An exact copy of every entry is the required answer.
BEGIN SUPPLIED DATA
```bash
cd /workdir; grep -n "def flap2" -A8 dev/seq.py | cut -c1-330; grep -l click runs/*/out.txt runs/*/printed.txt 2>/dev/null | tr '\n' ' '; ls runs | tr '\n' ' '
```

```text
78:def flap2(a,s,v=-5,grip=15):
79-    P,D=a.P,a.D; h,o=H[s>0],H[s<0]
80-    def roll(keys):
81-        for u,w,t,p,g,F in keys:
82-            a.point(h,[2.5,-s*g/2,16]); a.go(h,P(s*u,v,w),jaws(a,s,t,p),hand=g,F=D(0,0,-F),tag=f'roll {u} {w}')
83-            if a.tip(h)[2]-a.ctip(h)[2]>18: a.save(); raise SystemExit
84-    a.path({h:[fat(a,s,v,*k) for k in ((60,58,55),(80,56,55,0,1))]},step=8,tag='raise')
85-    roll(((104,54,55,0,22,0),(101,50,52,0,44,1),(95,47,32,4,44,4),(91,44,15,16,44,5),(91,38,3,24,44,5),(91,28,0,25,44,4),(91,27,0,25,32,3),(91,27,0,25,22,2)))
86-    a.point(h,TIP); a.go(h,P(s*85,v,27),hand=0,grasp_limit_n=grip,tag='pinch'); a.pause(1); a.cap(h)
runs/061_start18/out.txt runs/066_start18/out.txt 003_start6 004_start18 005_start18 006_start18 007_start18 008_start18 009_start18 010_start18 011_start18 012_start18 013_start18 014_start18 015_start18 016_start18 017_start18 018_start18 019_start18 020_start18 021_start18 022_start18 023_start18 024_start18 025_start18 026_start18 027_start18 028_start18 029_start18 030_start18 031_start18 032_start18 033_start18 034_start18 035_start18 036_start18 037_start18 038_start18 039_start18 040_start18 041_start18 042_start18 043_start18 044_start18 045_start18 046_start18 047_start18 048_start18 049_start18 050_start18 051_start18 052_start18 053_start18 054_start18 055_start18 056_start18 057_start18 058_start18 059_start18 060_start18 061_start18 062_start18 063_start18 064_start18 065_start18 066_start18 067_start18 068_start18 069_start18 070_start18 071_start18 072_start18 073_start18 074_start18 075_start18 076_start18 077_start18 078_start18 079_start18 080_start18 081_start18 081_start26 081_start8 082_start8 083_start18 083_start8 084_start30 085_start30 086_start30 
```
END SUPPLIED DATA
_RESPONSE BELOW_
```bash
cd /workdir; grep -n "def flap2" -A8 dev/seq.py | cut -c1-330; grep -l click runs/*/out.txt runs/*/printed.txt 2>/dev/null | tr '\n' ' '; ls runs | tr '\n' ' '
```

```text
78:def flap2(a,s,v=-5,grip=15):
79-    P,D=a.P,a.D; h,o=H[s>0],H[s<0]
80-    def roll(keys):
81-        for u,w,t,p,g,F in keys:
82-            a.point(h,[2.5,-s*g/2,16]); a.go(h,P(s*u,v,w),jaws(a,s,t,p),hand=g,F=D(0,0,-F),tag=f'roll {u} {w}')
83-            if a.tip(h)[2]-a.ctip(h)[2]>18: a.save(); raise SystemExit
84-    a.path({h:[fat(a,s,v,*k) for k in ((60,58,55),(80,56,55,0,1))]},step=8,tag='raise')
85-    roll(((104,54,55,0,22,0),(101,50,52,0,44,1),(95,47,32,4,44,4),(91,44,15,16,44,5),(91,38,3,24,44,5),(91,28,0,25,44,4),(91,27,0,25,32,3),(91,27,0,25,22,2)))
86-    a.point(h,TIP); a.go(h,P(s*85,v,27),hand=0,grasp_limit_n=grip,tag='pinch'); a.pause(1); a.cap(h)
runs/061_start18/out.txt runs/066_start18/out.txt 003_start6 004_start18 005_start18 006_start18 007_start18 008_start18 009_start18 010_start18 011_start18 012_start18 013_start18 014_start18 015_start18 016_start18 017_start18 018_start18 019_start18 020_start18 021_start18 022_start18 023_start18 024_start18 025_start18 026_start18 027_start18 028_start18 029_start18 030_start18 031_start18 032_start18 033_start18 034_start18 035_start18 036_start18 037_start18 038_start18 039_start18 040_start18 041_start18 042_start18 043_start18 044_start18 045_start18 046_start18 047_start18 048_start18 049_start18 050_start18 051_start18 052_start18 053_start18 054_start18 055_start18 056_start18 057_start18 058_start18 059_start18 060_start18 061_start18 062_start18 063_start18 064_start18 065_start18 066_start18 067_start18 068_start18 069_start18 070_start18 071_start18 072_start18 073_start18 074_start18 075_start18 076_start18 077_start18 078_start18 079_start18 080_start18 081_start18 081_start26 081_start8 082_start8 083_start18 083_start8 084_start30 085_start30 086_start30 
```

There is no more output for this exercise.